The getting, preserving and enjoying of all this cash between 1952 and 1967 provided comic books with some of their greatest characters and grandest adventures. The eleven vintage stories collected in this sumptuous volume, along with a new yarn and a signed, numbered lithograph, are strong evidence that Scrooge and his creator Carl Barks belong in the great mainstream of American folklore.

Uncle Scrooge never had the high-style sizzle of Superman or Prince Valiant, or the cockeyed melodrama of Dick Tracy, but the mock-heroic sweep of Barks' stories and the whimsical clarity of his drawing made a heavy mark on a generation of children for whom comic books offered a powerful mythology.

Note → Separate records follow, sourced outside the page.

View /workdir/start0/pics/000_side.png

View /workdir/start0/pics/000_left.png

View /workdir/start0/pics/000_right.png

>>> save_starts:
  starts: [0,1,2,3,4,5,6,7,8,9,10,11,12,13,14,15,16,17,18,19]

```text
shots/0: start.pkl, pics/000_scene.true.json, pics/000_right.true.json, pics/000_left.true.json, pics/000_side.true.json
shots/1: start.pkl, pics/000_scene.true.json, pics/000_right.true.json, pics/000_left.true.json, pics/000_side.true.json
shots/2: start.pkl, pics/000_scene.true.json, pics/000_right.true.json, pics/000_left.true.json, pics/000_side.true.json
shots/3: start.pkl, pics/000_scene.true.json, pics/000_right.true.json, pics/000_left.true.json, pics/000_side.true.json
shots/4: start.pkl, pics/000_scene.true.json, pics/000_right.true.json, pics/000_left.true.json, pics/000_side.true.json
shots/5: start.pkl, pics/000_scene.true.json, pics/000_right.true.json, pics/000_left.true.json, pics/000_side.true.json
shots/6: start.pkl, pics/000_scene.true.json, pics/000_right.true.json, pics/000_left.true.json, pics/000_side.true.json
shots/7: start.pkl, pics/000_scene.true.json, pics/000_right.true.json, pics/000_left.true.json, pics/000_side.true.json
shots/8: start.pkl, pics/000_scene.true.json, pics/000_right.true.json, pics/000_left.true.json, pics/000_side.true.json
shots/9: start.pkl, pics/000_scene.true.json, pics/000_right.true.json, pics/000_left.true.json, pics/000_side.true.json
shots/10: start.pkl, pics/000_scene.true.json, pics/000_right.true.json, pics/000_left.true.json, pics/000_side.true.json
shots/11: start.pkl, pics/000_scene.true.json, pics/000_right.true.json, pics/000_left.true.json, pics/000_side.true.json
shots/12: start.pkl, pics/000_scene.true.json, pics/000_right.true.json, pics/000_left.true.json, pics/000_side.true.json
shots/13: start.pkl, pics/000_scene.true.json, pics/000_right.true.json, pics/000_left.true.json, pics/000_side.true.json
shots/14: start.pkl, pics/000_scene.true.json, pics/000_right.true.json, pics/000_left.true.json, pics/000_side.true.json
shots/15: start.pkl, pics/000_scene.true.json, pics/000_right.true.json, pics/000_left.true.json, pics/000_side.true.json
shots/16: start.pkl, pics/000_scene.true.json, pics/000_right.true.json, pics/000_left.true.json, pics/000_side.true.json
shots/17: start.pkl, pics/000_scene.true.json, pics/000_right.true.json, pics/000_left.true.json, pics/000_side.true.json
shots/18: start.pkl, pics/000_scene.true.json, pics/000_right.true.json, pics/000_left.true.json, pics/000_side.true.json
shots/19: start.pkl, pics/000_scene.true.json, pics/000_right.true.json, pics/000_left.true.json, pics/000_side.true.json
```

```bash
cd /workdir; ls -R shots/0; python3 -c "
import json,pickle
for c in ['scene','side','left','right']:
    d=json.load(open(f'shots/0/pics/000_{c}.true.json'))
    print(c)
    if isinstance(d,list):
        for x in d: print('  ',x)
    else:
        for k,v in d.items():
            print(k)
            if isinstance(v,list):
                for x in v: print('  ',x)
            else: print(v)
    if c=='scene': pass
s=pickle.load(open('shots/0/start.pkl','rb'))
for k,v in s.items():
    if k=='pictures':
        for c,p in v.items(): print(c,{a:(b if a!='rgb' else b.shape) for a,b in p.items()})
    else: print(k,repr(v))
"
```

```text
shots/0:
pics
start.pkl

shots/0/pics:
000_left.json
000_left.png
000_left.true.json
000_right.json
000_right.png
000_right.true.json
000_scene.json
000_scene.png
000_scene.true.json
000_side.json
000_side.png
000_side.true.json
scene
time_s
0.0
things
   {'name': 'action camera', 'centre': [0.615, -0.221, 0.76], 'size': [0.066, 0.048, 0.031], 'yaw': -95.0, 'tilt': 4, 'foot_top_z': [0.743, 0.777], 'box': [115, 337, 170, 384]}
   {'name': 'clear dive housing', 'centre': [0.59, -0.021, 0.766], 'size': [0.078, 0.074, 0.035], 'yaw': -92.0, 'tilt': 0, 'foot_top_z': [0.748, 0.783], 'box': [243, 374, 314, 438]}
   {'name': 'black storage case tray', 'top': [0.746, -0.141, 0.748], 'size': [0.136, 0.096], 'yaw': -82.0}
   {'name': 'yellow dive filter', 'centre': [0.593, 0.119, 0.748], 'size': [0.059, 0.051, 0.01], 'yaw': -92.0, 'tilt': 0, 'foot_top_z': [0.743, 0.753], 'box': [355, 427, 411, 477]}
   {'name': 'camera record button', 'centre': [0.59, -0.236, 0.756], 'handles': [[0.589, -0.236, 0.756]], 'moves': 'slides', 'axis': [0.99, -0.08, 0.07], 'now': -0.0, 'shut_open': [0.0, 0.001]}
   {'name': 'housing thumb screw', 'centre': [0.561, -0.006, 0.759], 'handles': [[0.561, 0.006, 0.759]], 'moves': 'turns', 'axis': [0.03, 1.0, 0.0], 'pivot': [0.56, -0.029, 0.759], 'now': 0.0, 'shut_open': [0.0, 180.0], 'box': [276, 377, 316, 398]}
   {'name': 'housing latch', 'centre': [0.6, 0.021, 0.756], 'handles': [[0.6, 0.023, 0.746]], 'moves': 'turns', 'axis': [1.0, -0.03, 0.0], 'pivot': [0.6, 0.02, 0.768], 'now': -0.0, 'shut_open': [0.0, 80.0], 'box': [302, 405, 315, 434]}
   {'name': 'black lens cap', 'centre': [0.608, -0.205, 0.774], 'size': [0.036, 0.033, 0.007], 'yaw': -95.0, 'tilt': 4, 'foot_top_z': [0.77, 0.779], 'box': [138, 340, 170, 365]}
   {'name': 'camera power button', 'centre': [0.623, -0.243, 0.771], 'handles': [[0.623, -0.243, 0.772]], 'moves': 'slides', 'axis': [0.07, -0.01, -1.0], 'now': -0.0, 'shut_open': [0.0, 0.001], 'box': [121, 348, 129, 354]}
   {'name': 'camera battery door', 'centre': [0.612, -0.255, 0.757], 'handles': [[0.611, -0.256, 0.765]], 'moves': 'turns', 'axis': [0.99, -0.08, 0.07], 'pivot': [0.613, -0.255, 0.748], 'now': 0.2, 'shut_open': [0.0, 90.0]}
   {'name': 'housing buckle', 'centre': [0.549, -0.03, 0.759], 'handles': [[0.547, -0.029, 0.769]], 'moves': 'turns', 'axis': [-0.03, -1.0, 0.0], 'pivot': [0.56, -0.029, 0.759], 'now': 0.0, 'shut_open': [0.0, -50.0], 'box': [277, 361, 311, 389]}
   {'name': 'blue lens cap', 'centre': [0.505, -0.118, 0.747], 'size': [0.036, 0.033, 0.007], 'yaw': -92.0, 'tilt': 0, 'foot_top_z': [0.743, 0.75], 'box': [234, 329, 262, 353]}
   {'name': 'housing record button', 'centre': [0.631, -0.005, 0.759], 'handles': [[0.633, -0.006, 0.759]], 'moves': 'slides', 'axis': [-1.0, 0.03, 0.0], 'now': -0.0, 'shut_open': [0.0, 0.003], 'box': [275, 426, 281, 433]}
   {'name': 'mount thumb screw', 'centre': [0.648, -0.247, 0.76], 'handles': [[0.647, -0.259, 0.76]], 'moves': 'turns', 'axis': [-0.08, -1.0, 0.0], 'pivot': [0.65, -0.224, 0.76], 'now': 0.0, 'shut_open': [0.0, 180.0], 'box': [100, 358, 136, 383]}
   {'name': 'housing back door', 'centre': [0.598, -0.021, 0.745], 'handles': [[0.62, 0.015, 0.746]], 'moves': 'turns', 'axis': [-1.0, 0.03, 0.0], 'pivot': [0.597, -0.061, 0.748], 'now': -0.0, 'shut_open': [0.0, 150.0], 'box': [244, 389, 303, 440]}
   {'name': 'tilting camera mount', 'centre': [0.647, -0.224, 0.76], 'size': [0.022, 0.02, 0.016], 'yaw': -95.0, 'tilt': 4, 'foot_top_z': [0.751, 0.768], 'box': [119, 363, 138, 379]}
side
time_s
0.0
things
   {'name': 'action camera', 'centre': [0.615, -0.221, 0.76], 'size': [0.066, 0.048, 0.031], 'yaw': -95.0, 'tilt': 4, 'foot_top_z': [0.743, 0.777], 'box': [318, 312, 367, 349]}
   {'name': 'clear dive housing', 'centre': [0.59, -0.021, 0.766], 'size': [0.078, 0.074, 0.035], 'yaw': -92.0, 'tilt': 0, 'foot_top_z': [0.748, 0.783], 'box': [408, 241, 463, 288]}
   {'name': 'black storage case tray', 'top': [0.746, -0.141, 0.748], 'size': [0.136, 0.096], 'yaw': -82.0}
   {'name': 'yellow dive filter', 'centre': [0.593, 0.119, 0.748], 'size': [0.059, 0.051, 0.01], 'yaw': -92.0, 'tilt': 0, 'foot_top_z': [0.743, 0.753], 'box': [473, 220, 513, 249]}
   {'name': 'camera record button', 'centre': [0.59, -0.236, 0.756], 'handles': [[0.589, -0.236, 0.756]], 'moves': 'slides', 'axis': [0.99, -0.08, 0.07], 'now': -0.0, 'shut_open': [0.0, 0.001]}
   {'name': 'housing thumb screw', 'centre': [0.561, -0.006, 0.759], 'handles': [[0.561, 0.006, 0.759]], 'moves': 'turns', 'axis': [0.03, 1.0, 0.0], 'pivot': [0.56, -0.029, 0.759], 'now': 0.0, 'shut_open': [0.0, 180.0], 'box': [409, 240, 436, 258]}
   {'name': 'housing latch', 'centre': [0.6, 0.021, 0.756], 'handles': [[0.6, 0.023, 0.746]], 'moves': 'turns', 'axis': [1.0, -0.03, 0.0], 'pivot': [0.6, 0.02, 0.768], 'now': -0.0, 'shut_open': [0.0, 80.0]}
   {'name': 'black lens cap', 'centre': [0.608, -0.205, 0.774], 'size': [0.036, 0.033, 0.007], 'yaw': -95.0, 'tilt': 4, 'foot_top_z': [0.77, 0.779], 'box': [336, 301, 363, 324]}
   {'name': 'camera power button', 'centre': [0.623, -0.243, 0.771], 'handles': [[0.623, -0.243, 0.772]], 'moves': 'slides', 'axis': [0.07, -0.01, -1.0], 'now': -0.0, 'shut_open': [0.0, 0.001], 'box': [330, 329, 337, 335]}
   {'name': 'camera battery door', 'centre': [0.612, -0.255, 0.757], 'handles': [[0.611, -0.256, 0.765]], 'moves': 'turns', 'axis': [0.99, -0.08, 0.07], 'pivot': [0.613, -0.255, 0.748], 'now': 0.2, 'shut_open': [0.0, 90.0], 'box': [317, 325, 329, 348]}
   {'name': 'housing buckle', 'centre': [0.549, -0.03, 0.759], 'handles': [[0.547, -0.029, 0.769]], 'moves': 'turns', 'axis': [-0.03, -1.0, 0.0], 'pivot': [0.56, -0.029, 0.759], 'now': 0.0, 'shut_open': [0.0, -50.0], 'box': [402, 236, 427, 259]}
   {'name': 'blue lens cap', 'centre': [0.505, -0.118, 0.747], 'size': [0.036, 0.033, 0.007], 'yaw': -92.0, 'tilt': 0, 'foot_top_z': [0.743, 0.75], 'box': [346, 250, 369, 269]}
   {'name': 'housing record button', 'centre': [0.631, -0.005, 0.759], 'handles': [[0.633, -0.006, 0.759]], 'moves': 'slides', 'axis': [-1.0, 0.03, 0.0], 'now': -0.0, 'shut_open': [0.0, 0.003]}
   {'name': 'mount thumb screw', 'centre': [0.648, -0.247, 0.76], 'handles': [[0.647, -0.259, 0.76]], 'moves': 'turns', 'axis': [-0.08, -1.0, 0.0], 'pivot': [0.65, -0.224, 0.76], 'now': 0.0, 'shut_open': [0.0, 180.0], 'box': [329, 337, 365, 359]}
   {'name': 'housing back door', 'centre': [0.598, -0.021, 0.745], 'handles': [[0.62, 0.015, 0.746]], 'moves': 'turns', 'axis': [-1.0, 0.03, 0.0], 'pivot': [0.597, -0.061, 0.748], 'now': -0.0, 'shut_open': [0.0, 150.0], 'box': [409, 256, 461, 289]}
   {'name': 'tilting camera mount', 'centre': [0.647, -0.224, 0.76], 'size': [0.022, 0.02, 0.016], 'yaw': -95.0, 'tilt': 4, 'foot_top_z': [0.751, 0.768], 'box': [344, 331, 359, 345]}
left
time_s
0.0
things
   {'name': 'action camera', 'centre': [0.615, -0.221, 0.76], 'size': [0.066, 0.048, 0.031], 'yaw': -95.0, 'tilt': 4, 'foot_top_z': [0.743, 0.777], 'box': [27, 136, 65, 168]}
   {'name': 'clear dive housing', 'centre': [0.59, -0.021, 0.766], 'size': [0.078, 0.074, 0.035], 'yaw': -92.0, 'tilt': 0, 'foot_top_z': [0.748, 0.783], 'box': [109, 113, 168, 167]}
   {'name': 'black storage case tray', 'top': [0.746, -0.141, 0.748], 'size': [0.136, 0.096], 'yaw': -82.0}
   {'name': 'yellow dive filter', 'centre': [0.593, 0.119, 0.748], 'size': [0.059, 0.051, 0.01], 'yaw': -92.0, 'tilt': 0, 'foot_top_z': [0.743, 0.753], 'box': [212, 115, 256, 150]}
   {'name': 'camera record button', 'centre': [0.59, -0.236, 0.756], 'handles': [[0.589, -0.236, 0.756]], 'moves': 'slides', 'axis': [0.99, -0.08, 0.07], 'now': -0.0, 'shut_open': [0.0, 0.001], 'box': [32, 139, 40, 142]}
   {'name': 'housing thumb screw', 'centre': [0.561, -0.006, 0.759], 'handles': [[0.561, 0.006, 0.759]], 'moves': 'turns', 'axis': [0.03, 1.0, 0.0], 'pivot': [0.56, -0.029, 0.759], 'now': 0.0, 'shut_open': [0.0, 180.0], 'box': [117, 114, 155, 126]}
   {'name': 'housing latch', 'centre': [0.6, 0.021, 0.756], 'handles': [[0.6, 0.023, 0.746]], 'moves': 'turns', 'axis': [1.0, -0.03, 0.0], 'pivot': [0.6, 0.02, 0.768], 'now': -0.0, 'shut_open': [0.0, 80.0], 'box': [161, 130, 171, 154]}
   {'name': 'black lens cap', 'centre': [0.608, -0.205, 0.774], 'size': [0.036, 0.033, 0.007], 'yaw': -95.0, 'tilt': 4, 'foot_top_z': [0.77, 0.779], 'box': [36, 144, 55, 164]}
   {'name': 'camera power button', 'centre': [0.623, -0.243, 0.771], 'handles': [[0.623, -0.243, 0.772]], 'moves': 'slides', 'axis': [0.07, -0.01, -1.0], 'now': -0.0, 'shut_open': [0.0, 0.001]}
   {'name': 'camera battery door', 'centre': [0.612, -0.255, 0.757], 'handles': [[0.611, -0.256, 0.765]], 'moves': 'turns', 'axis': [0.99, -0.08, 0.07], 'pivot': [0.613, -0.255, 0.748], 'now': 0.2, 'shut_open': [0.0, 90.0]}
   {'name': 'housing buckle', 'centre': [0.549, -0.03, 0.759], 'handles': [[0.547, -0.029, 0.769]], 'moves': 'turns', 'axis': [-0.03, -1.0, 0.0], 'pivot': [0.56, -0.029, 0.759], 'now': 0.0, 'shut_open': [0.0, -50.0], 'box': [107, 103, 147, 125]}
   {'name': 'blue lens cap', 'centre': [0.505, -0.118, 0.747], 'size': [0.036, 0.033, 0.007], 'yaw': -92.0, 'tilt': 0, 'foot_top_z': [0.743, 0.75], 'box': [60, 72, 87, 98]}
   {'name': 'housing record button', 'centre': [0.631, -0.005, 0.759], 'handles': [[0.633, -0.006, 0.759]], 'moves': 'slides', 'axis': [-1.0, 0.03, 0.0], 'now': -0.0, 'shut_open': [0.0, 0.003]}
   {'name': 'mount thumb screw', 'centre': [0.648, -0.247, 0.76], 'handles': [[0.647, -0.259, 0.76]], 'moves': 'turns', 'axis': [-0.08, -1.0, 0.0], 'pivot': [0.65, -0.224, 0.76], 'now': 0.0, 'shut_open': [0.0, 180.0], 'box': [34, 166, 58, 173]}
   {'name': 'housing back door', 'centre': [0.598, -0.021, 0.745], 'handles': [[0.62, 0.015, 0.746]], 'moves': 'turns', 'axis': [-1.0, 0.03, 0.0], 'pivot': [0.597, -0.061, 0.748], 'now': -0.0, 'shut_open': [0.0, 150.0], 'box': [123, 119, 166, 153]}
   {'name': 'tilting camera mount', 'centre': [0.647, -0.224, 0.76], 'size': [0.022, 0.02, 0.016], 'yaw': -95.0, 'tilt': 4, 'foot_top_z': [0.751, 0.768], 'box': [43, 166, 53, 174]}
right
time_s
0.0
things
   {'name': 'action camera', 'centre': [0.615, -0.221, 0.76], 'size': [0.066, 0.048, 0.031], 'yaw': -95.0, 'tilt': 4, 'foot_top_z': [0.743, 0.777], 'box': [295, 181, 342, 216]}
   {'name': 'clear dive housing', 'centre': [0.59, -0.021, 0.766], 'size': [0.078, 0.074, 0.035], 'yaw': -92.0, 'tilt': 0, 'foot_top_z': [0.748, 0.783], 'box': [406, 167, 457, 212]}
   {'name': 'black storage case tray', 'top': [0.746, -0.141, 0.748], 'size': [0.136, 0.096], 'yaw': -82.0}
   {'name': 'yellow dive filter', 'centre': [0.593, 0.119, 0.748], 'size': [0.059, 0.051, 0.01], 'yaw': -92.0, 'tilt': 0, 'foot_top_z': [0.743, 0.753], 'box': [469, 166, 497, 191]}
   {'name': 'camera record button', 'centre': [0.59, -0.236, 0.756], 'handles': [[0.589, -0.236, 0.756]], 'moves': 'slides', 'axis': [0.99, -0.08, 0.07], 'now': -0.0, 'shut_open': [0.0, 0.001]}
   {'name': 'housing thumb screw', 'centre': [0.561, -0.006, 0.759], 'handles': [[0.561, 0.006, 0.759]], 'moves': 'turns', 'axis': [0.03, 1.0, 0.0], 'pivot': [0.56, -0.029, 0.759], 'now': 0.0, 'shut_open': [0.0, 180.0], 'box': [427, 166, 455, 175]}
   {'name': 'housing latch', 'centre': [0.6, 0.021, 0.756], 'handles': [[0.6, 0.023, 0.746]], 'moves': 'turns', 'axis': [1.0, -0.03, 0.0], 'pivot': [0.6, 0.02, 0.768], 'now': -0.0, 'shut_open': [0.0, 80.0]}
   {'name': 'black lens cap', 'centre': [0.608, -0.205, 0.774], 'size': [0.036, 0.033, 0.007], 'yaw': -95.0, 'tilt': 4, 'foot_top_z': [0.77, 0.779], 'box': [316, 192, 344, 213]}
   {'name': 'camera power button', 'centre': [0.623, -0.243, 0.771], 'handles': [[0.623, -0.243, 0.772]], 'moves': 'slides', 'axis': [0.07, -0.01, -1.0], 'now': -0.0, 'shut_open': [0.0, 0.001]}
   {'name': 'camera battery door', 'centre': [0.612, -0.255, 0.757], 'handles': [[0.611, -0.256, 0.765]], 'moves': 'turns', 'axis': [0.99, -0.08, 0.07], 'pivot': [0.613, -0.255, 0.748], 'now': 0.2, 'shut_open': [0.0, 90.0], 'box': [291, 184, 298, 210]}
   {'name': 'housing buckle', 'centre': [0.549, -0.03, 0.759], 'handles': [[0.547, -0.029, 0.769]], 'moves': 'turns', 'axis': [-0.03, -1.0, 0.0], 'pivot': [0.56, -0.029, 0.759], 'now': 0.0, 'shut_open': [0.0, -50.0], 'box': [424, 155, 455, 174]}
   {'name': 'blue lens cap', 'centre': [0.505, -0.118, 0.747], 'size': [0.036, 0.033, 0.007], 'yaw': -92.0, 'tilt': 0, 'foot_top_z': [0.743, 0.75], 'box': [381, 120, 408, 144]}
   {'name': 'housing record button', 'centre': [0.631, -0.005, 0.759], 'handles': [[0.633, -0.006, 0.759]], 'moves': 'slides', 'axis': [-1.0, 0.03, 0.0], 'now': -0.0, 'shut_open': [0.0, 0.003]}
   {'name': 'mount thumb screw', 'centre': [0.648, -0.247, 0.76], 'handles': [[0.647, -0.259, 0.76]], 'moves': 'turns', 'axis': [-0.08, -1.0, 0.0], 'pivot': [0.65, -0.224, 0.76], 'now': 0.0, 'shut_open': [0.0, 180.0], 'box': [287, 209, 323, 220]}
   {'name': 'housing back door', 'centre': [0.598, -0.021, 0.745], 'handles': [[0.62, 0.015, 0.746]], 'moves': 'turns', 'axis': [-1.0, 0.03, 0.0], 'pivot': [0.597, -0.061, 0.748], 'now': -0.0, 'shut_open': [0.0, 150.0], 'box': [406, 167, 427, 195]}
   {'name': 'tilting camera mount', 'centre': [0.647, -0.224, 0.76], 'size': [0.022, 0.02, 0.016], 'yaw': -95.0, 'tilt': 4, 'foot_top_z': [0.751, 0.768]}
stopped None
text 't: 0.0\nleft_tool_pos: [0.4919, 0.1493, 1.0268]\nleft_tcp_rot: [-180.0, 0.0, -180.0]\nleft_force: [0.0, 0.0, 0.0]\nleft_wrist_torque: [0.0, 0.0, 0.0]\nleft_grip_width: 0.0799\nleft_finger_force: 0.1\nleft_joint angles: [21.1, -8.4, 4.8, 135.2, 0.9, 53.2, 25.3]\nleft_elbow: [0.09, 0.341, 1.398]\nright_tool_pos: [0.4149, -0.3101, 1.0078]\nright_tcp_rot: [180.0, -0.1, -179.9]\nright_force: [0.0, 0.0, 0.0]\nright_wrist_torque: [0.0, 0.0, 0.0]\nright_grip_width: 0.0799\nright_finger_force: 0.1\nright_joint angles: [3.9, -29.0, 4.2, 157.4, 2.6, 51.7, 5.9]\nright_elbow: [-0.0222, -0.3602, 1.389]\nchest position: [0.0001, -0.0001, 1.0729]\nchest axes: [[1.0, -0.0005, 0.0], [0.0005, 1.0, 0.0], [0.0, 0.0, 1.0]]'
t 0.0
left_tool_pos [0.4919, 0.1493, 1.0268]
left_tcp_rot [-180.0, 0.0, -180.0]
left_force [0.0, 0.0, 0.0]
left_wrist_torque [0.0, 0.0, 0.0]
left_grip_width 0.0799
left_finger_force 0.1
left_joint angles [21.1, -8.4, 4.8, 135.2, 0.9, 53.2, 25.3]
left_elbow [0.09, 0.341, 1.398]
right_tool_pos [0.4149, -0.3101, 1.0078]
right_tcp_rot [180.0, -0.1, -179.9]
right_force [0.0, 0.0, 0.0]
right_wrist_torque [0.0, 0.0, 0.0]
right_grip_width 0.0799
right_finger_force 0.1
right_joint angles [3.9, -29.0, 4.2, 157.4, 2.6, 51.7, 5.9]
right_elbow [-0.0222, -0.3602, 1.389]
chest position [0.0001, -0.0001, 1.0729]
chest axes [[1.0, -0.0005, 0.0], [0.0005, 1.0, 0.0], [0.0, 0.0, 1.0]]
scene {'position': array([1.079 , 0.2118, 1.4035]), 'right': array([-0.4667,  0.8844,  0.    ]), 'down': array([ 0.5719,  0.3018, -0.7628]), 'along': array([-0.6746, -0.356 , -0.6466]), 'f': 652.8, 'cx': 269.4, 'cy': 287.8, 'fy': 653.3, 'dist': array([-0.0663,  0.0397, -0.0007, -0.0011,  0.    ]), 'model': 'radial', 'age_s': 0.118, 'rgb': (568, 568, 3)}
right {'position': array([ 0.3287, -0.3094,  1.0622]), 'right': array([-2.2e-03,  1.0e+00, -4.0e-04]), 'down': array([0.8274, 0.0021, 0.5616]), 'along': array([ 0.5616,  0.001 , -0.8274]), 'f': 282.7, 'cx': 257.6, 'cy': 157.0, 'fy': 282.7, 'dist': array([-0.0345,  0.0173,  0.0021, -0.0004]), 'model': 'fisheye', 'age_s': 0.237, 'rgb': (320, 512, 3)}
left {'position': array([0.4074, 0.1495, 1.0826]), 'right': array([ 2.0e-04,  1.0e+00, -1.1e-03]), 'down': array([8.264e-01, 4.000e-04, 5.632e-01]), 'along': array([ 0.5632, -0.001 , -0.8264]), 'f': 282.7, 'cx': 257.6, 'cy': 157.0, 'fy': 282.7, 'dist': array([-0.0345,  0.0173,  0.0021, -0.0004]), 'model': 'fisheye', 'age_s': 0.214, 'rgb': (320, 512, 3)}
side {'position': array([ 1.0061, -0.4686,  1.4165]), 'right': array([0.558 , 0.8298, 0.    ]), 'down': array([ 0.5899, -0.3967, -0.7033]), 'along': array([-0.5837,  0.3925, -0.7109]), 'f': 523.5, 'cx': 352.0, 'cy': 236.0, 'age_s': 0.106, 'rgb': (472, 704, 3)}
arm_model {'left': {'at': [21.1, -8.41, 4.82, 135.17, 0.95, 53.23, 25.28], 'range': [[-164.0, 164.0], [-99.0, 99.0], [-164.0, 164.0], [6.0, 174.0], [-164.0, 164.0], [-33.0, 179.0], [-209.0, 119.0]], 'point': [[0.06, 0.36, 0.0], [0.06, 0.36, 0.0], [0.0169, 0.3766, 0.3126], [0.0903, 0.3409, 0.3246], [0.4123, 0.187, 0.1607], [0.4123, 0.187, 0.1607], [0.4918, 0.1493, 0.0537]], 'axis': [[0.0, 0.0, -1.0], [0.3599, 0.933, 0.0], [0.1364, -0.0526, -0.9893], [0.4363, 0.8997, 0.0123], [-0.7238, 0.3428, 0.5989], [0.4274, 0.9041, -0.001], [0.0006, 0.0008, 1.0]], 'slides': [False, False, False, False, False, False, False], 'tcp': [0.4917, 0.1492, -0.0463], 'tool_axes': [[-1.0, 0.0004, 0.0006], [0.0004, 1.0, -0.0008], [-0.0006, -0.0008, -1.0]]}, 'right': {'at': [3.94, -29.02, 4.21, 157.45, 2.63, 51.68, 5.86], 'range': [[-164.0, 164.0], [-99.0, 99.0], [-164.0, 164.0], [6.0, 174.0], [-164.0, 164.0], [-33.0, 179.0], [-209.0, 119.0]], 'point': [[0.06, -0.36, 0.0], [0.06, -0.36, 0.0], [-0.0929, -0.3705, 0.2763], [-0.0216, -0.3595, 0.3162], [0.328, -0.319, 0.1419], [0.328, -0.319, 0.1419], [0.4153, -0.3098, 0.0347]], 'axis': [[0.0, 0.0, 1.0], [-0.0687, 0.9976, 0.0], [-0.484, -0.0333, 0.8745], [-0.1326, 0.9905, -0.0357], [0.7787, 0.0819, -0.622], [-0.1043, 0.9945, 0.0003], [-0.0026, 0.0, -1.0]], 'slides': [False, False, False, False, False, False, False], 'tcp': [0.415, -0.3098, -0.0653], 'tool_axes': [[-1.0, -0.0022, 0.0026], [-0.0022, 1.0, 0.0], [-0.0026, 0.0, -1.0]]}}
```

That mark shows up in some unlikely places. Barks' stories, as Film Director George Lucas points out in his affectionate Appreciation, are "very cinematic. They...don't just move from panel to panel, but flow in sequences—sometimes several pages long." Fans of the Lucas-Steven Spielberg adventure lark Raiders of the Lost Ark will discover a progenitor in The Seven Cities of Cibola. Indeed, Barks' stories and Lucas' Star Wars sagas share not only a gentle satiric edge but a kind of giddy imagination that leads into territory that is, in all senses of the word, fabulous.

"I'm certainly no expert on fables," Barks says, but his sagas of feathered heroes traveling the world, from Duckburg to outer space, all for the purpose of shoring up wealth, are each laced with a little lesson. In Tralla La, Scrooge suffers a nervous breakdown and, with Donald and nephews at his side, goes in search of a place "where there is no money, and wealth means nothing." They find a valley James Hilton might recognize, hidden behind the highest Himalayas. There Scrooge settles happily until a tin cap from a bottle of his nerve medicine is converted into a piece of coveted currency. Scrooge brings corruption to Utopia, just as, in another story, he almost brings industrial pollution to "the smokeless northern wilds." The miser skips out of Duckburg to escape the smog his own heavy industries have created, but the first glimpse of placid lakes and tall timber sets him to thinking about natural gas and paper mills.